A Hit for Joni Mitchell, A Miss for Lightfoot

by John MacFarlane
Toronto Daily Star
April 20, 1968

Sometimes it's the voice of a little girl, all pink and clean and full of wonder. The voice of innocence. And sometimes it's the strong and slightly melancholy voice of a woman, a voice that's hurting a little. It's fascinating – the voice of the woman who has grown up and knocked around without losing the little girl inside her.

It belongs to folksinger Joni Mitchell, and it has never sounded more appealing that it does on her first album, Joni Mitchell (Reprise RS 6293) which was released this week in Toronto. It's an exciting album; it displays a wonderful talent. And if there's any justice in these things (which, of course, there isn't) it will make Joni Mitchell a star.

Folk music has fallen victim recently to the very force that has so successfully revitalized rock ‘n' roll – musical eclecticism. The Beatles have borrowed from folk music, from the classics and jazz, from the music of the Oriental world; they're using symphony orchestras, hokey jazz sounds, the most sophisticated recording technology and God-only-knows what next . . . and it's fresh and exhilarating. Great. But Judy Collins fighting to hold her own against the busy orchestral arrangements of Joshua Rifkin, and Joan Baez singing semi-classics with the Toronto Symphony, and Leonard Cohen singing over the hum of some rooty-tooty studio chorus and Gordon Lightfoot with a studio orchestra – this is borrowing for its own sake. It's tasteless.

Well, all this misplaced eclecticism seems not to have touched Joni Mitchell, with the result that her new album is a model of the kind of perfect harmony between material and arrangement that is the basis of all good music – and invariably the mark of a strong musical personality.
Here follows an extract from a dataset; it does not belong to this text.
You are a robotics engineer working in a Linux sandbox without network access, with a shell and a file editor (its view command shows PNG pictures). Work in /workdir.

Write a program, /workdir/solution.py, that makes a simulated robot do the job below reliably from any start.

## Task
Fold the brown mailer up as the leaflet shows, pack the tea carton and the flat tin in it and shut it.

The album was produced by David Crosby (late of the Byrds) which may account in part for the simplicity and taste of its arrangement. But the songs themselves – the melodies and lyrics – are Joni Mitchell's, and exceedingly beautiful.

She has divided the album into two set of five songs. The first she calls, "I came to the city," the second "Out of the city and down to the seaside." The distinction isn't that important, really, because no matter what the physical setting – be it the "chromeplate" and "plastic clothes" of the city or the "woodlands and the grasslands and the badlands" of the Prairies – her thoughts are the thoughts of a woman torn between the romantic notions of love and freedom.

Seabird I have seen you fly above the pilings
I am smiling at your circles in the air
I will come and sit by you while he lies sleeping
Fold your fleet wings I have
brought some dreams to share


It's plain Miss Mitchell has a great love of words (she has dedicated the album to a Mr. Kratzman "who taught me to love words") and a respect for clarity of expression that carries over to her music. The melodies she has written for the songs on this album are (with only one exception) carefully shaped and distinct, one from the other. All of them bear a diving-soaring quality that makes them unmistakably hers.

Add it all up (I forgot to mention that she's a pretty fair guitarist) and you have a great album, an exciting musical experience and the hottest – make that the sweetest – new sound in folk music.